Maar dan moeten ze hem niet te veel op zijn huid zitten, want dan duurt het veel langer. Dat ondervond ook Jasperina de Jong, die de tekstdichter/schipper in 1976 via Scheveningen Radio opriep om af te komen met de beloofde teksten voor de show Jasperien & Jozefien.

Het gesprek in een Hilversums etablissement gaat al snel richting Boudewijn de Groot. Nijgh heeft geen behoefte die innige samenwerking te analyseren.
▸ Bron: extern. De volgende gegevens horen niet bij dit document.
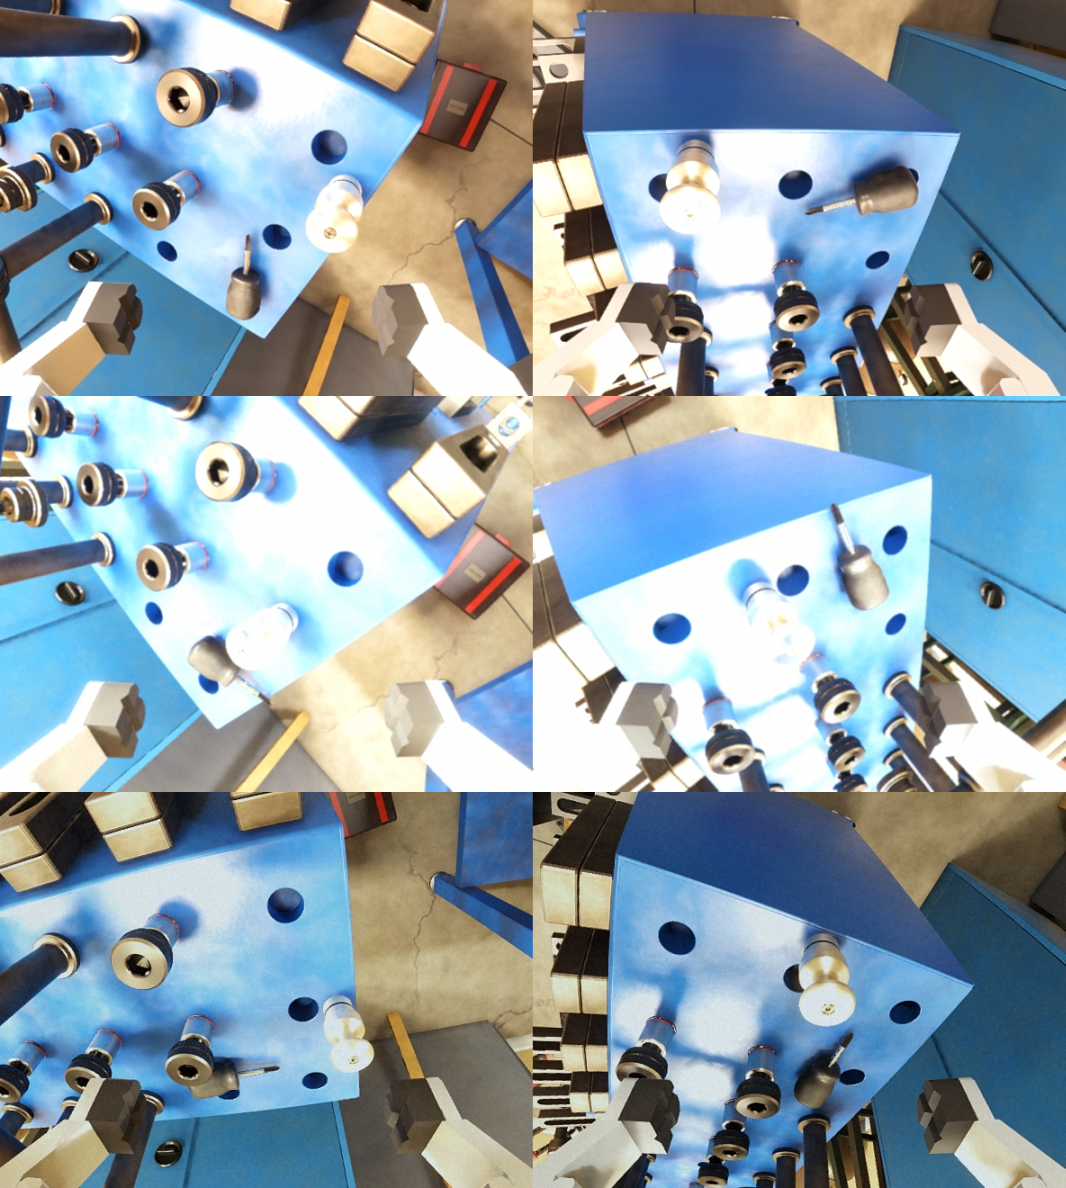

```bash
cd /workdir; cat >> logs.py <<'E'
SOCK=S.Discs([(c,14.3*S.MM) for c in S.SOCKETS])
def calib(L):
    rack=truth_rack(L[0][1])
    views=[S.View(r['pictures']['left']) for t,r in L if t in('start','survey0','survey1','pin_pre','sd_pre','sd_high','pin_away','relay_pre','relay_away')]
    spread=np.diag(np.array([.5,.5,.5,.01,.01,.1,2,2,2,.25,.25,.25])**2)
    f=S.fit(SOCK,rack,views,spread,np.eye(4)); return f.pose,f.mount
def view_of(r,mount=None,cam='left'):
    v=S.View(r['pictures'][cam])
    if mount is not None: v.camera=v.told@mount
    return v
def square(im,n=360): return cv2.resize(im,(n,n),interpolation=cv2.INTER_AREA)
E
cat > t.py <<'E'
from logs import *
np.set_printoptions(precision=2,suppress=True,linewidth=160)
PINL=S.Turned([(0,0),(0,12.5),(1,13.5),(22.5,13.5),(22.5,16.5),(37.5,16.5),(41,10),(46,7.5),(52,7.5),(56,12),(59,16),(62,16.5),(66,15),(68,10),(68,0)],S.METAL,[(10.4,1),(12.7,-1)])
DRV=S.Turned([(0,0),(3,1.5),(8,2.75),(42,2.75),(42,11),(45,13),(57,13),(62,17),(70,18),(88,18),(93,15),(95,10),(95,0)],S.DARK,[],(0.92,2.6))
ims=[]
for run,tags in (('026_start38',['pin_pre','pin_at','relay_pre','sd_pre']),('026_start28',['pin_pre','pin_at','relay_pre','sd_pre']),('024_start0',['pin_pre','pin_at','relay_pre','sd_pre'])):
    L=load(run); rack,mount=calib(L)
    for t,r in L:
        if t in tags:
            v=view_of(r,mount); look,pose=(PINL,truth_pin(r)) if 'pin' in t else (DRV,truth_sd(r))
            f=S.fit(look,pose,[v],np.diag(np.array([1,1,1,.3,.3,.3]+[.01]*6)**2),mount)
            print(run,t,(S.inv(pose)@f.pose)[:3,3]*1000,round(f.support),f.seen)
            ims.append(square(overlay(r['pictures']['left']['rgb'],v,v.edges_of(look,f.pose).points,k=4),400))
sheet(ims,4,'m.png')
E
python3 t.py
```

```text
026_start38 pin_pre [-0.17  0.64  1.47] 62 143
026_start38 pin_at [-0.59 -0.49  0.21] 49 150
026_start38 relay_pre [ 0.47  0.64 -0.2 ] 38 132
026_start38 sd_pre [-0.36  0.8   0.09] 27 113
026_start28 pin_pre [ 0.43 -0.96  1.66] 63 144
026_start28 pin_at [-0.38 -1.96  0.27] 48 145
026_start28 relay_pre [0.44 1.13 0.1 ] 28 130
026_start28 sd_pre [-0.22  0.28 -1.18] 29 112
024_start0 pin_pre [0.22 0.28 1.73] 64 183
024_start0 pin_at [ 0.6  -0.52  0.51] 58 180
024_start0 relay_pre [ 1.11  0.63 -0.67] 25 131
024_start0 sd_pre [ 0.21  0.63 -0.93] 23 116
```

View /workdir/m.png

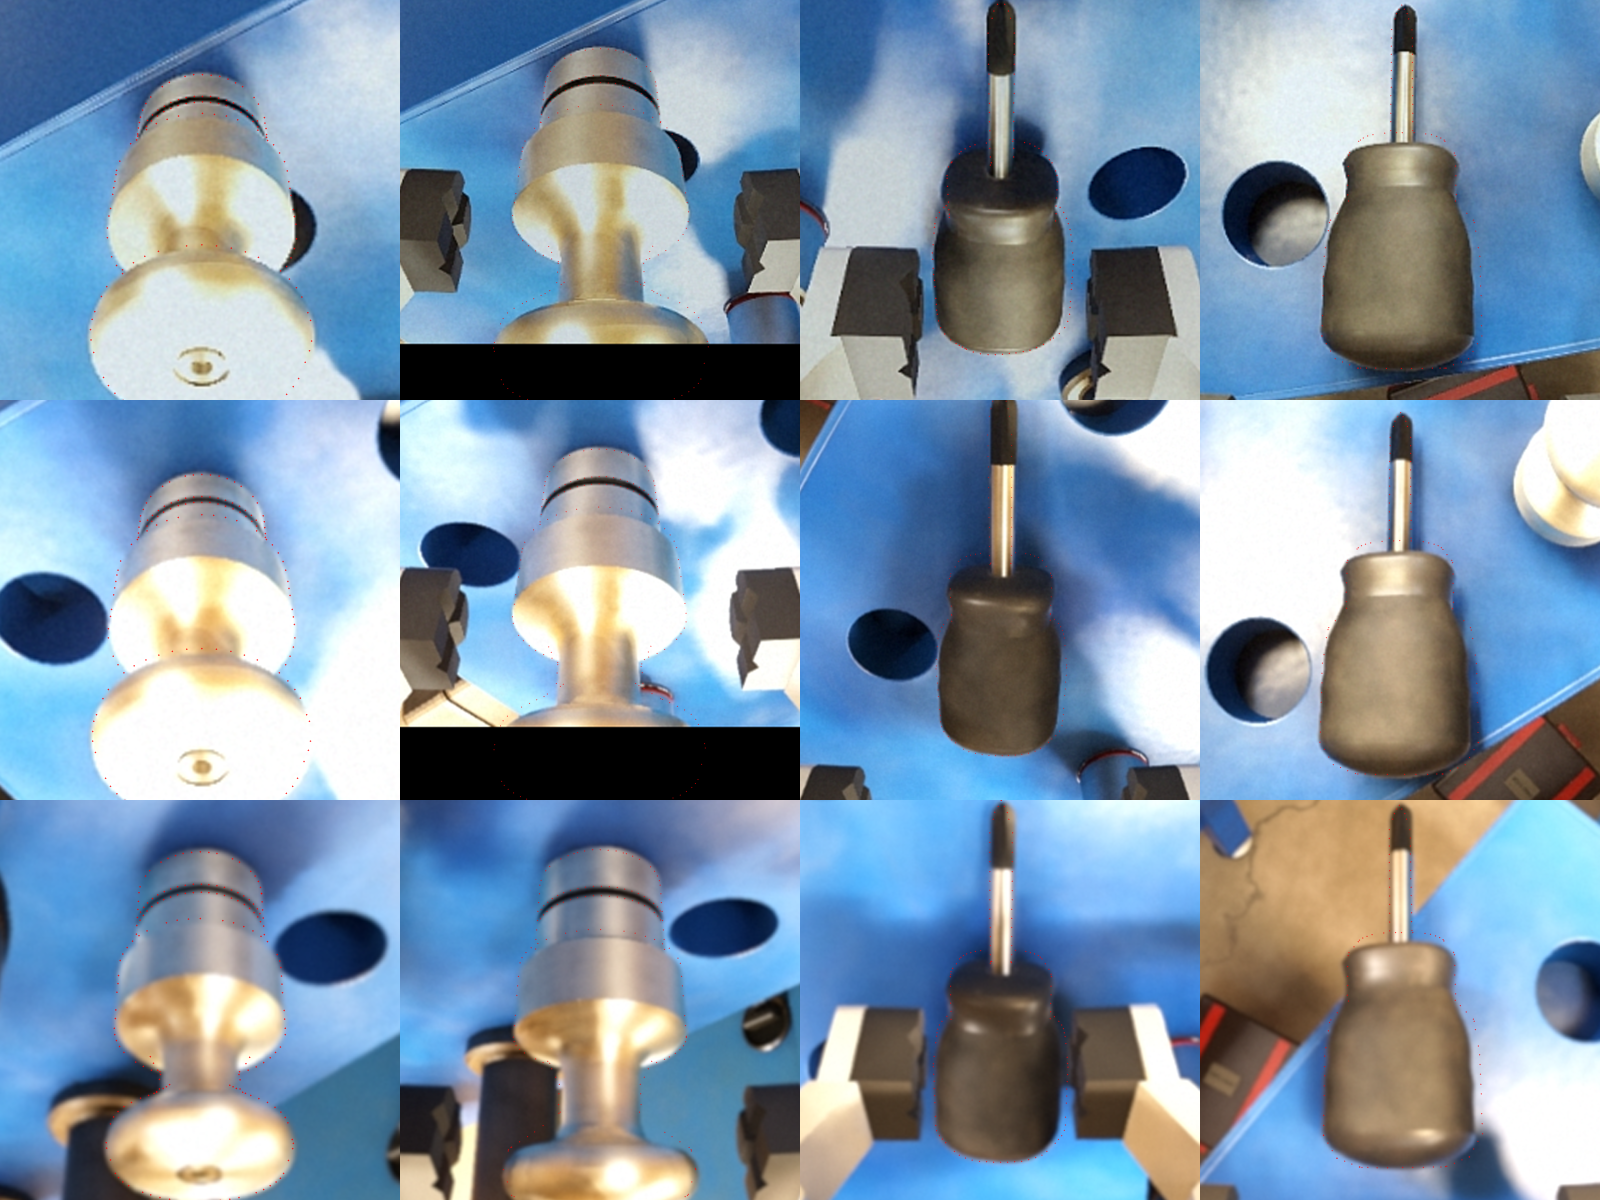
Niet omdat hij deze dagen constant met die materie wordt geconfronteerd, maar omdat het zinloos is. 'Ik hoef dat geroer niet, ik ben niet nieuwsgierig naar de reden van de chemie, zolang het maar zo is.' Begin jaren negentig hebben de twee heren nog een paar jaar met elkaar samengewoond, en Boudewijn de Groot is met een van de eerdere vrouwen van Lennaert Nijgh getrouwd.
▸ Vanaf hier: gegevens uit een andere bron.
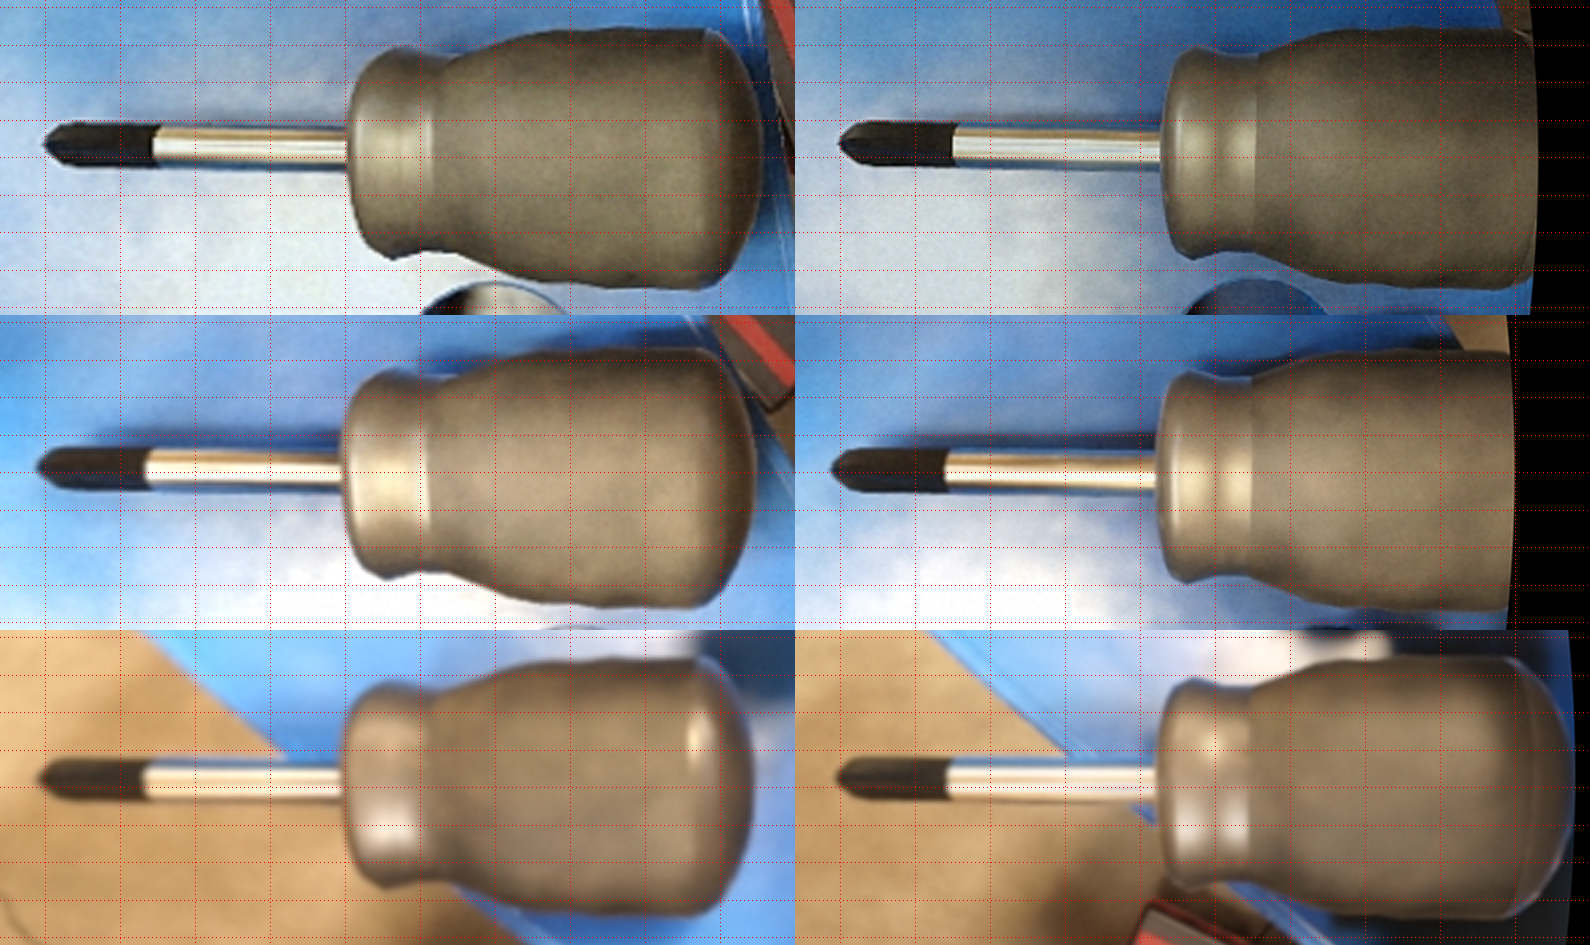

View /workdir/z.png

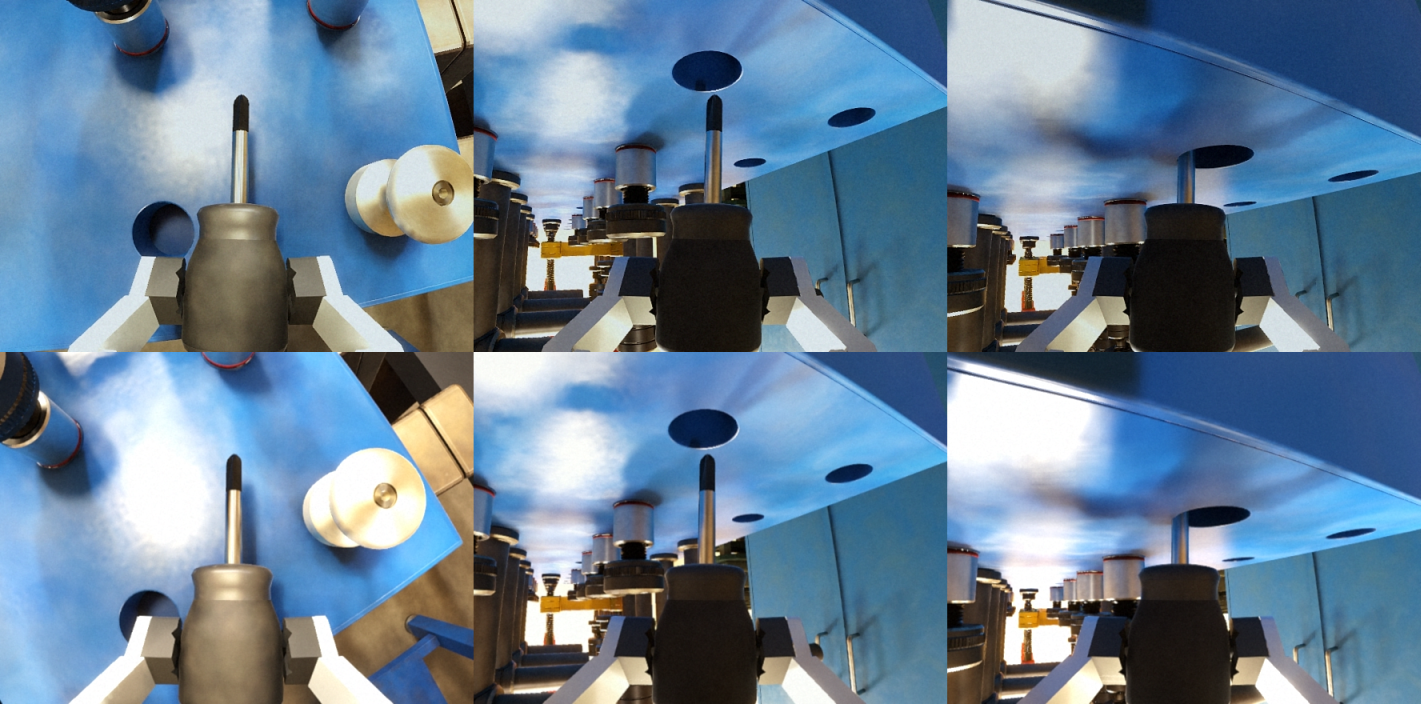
Als een van de weinige tekstdichters heeft Nijgh er geen probleem mee dat de liedjes die hij mede heeft geschreven louter worden geassociëerd met de uitvoerende. 'Dan had ik zelf maar op het podium moeten gaan staan. Als de BUMA mij maar niet vergeet, dan vind ik het best.'

Het broederschap met De Groot begon op het Haarlemse Coornhertlyceum, waar ze in 1957 samen in een schoolrevue speelden. Na schooltijd, op het strand werden de eerste liedjes geschreven, die soms iets weg hadden van de bekende Jacques van Tol/Louis Davids-opsommingen:
Je gaat er op de brommer heen/en ligt dan plat tot kwart voor één/dan ga je kijken naar een vrouw/die je wel graag versieren zou/dan krijg je ruzie met haar man/die heel toevallig boksen kan /en met je tanden in je hand/sjok je weer verder over 't strand.
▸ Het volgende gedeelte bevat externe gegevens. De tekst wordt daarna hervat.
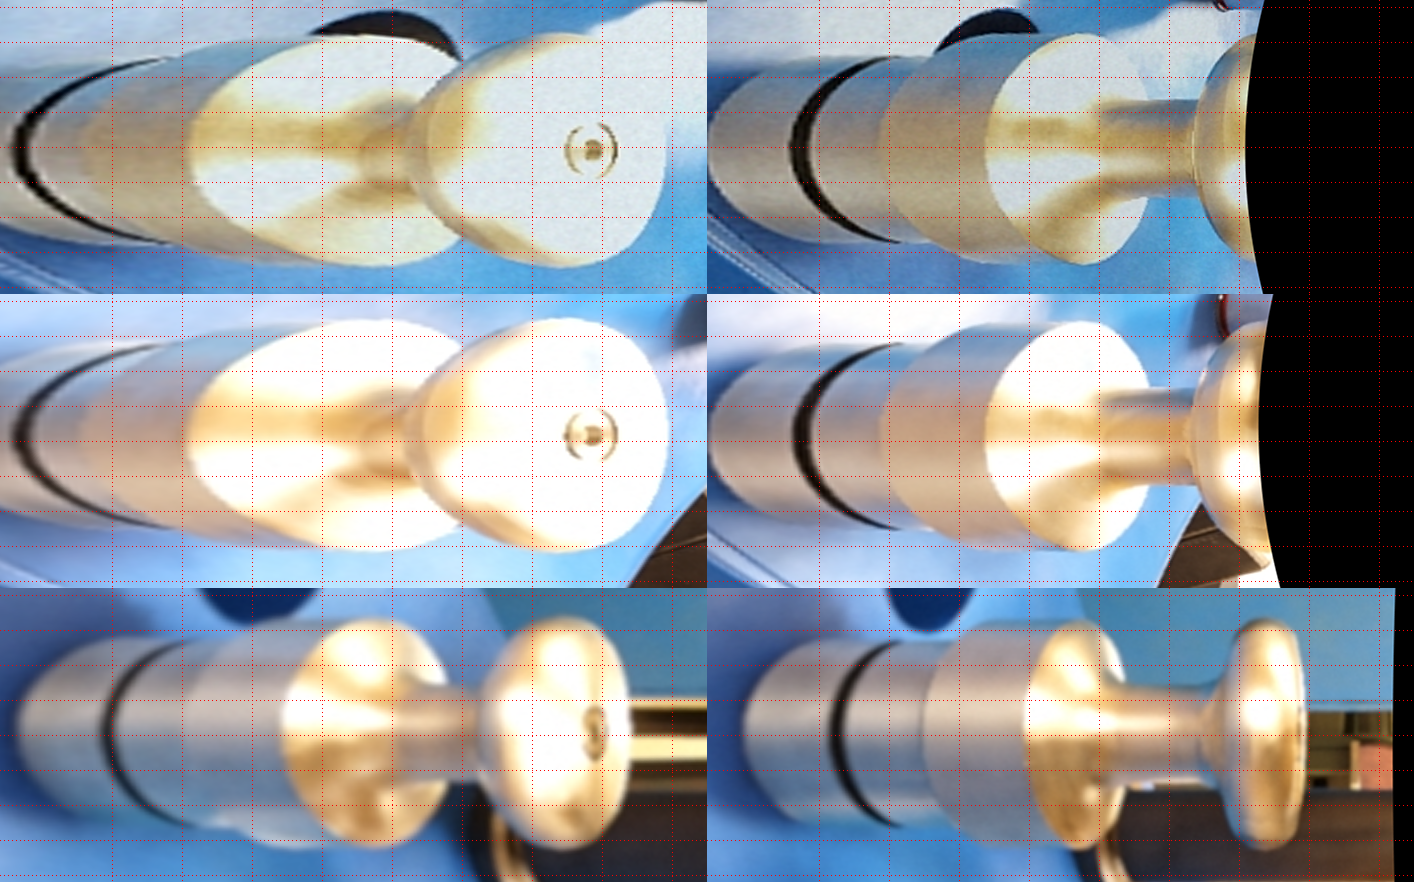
Nijgh, die vanaf zijn geboorte in Haarlem woont, is al twintig jaar niet meer op het strand geweest. Hij vaart in de zomer nog wel eens langs Zandvoort, maar als hij vanaf zijn boot die 'menselijke schimmel' aan het strand ziet liggen, heeft hij alweer genoeg. Het peinzen doet hij wel aan boord.

Als Nijgh gevraagd wordt naar de hoogtepunten in zijn carrière benadrukt hij direct het probleem van een piek aan het begin. 'Ik ben eigenlijk constant mijn eigen concurrent geweest.' Maar dan rolt er toch een behoorlijke reeks uit. Zo ziet Nijgh een directe lijn tussen zijn musicalwerk en de successen van Joop van den Ende. Ter gelegenheid van het 700-jarig bestaan van de stad Amsterdam schreef hij De Engel van Amsterdam, een eigenzinnige bewerking van de Gijsbrecht. En in de rock-opera Ik, Jan Cremer (1985) kon hij laten zien dat hij de tijdgeest nog steeds goed kon verwoorden. Artistiek was de musical een redelijk succes, de chaotische organisatie deed de productie de das om: 'Wij bakten een geweldige taart, en daarmee viel de ober van de trap.'

Hij vertaalde voor Liesbeth List de dramatische Mauthausen-liederen van Theodorakis. 'Voor mij was hij de Europese Bob Dylan, en daar had ik wel affiniteit mee.' Voor zijn eerste vrouw Astrid Nijgh schreef hij een radicaal feministisch oeuvre bij elkaar, ook al was de topper uit die cyclus, Ik doe wat ik doe, oorspronkelijk gemaakt voor Jenny Arean.

Maar misschien wel de meeste lol heeft de intellectueel Nijgh gehad met amusementsman Rob de Nijs. In de jaren zeventig was de carrière van de voormalige tienerheld in een behoorlijke dip terecht gekomen. Zijn platenmaatschappij Phonogram had hem al laten vallen, toen Lennaert Nijgh zich met hem ging bemoeien. Zeker toen Boudewijn de Groot na een van zijn onderduiksessies op de hei in Drenthe weer boven water was gekomen, kon met nummers als Jan Klaassen de Trompetter en Malle Babbe aan de revival van de zanger worden gewerkt. De Nijs is Nijgh nog immer dankbaar. Van de verzekeringsmaatschappijen kwamen minder enthousiaste reacties. Door de hit Zet een kaars voor je raam vannacht (1976) zijn heel wat gordijnen in tienerkamers in de fik gevlogen.